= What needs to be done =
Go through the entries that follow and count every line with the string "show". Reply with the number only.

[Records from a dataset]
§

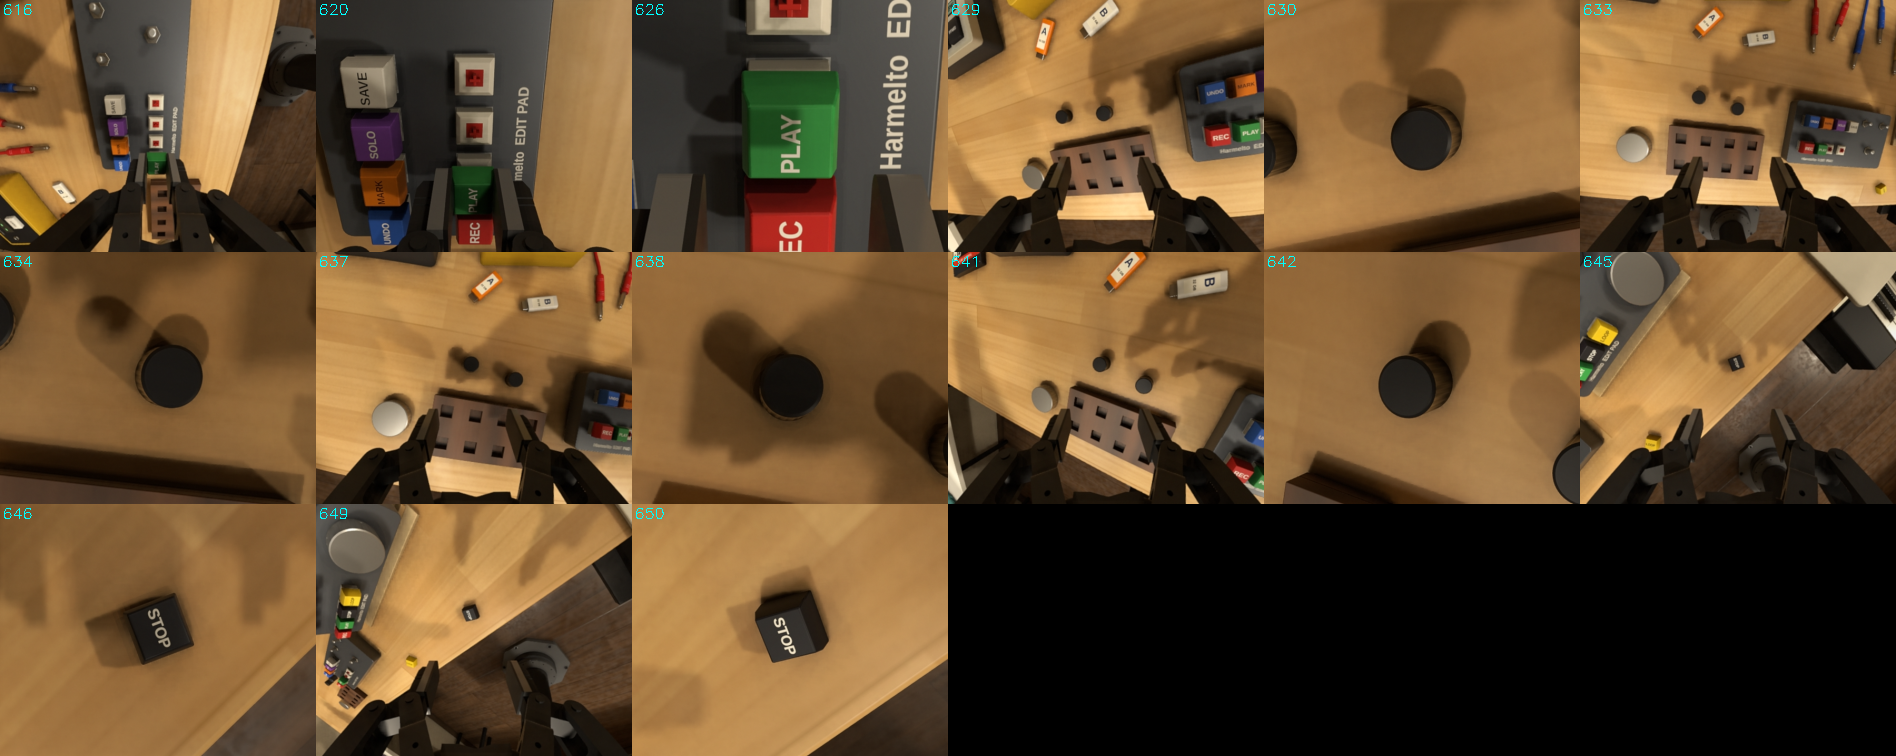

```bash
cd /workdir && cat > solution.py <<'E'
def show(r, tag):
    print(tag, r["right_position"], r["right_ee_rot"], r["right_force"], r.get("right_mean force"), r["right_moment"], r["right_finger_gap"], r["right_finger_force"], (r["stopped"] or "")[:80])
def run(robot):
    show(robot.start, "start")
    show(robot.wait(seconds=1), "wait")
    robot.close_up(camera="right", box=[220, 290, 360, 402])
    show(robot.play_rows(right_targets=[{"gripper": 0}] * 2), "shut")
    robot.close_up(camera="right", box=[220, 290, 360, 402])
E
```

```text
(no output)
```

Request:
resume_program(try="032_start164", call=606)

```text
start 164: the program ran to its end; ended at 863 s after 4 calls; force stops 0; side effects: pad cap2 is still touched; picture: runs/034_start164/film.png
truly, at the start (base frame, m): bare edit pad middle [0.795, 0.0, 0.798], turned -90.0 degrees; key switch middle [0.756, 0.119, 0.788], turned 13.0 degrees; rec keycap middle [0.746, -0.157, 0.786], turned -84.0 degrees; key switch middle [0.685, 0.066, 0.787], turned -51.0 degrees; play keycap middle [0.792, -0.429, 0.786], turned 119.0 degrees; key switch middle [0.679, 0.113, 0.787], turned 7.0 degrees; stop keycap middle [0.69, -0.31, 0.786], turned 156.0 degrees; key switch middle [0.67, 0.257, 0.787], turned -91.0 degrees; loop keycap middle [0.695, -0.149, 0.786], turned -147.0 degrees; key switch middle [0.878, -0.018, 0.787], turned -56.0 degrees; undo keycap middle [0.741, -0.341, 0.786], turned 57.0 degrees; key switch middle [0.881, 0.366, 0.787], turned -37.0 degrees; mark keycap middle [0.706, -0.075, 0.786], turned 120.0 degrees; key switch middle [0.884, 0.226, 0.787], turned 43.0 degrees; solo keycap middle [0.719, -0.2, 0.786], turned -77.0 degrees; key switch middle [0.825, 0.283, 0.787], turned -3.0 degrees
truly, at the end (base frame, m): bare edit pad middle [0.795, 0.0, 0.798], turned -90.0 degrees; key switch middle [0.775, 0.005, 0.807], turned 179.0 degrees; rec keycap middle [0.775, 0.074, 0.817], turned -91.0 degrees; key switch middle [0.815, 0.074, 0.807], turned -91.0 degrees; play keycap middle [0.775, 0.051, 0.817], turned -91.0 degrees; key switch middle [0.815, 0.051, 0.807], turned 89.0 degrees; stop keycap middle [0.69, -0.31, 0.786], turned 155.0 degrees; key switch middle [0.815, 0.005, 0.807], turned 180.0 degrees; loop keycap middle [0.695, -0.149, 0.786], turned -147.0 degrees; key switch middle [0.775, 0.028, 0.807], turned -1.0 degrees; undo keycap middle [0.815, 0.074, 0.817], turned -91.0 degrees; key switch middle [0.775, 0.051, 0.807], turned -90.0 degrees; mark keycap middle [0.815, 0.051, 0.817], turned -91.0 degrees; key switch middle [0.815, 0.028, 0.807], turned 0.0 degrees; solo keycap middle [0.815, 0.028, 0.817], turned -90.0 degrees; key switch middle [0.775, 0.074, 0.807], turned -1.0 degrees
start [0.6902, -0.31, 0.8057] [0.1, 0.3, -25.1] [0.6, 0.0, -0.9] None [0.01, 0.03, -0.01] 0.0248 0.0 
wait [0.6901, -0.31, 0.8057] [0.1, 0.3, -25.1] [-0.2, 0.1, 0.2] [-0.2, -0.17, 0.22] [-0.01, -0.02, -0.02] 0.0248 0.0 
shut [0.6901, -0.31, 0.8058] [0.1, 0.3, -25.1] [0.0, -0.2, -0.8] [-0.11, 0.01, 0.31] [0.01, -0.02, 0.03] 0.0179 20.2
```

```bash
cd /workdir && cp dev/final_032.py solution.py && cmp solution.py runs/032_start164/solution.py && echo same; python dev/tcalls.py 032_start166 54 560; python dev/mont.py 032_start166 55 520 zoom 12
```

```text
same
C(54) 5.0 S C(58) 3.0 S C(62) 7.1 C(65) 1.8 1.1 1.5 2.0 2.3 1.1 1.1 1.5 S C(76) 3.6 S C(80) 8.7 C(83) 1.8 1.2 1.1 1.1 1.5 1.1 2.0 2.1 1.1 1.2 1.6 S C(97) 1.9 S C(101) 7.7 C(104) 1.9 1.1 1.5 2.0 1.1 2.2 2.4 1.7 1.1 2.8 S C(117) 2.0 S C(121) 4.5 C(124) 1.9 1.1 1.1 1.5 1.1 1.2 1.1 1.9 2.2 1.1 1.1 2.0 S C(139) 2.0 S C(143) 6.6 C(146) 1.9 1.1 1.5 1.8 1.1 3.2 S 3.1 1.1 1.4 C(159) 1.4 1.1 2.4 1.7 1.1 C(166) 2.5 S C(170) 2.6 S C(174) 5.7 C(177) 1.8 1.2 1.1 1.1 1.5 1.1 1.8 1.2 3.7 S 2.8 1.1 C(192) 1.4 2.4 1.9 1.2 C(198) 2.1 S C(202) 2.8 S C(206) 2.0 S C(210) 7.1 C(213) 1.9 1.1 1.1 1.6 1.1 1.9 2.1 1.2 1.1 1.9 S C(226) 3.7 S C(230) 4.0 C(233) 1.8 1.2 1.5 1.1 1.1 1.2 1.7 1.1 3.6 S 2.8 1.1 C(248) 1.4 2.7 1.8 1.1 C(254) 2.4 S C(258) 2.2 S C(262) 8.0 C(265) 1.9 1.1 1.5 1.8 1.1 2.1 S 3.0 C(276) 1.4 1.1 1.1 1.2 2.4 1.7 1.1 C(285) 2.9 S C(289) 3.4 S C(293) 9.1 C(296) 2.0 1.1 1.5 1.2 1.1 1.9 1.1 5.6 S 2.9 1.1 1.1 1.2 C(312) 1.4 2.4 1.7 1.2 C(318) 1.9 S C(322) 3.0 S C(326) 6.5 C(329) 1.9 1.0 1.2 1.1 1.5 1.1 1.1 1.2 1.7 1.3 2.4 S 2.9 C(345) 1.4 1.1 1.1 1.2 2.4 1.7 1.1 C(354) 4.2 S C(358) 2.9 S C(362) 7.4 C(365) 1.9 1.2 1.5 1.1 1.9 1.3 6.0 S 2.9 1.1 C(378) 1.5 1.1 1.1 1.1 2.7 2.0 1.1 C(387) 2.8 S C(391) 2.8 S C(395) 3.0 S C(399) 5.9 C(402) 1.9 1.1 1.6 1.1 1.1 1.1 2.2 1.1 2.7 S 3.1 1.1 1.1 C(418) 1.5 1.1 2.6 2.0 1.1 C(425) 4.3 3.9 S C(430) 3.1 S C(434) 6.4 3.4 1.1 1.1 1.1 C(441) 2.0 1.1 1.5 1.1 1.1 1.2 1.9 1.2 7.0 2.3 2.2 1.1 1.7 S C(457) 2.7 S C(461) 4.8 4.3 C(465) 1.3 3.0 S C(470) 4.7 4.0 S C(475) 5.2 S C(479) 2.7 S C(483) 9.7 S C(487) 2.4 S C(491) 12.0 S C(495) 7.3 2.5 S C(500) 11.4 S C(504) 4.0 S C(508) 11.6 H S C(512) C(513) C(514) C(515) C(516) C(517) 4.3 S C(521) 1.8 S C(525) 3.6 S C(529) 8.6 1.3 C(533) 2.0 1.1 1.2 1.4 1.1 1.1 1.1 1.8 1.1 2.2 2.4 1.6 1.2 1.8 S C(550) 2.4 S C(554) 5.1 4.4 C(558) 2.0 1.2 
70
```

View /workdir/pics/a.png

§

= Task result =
4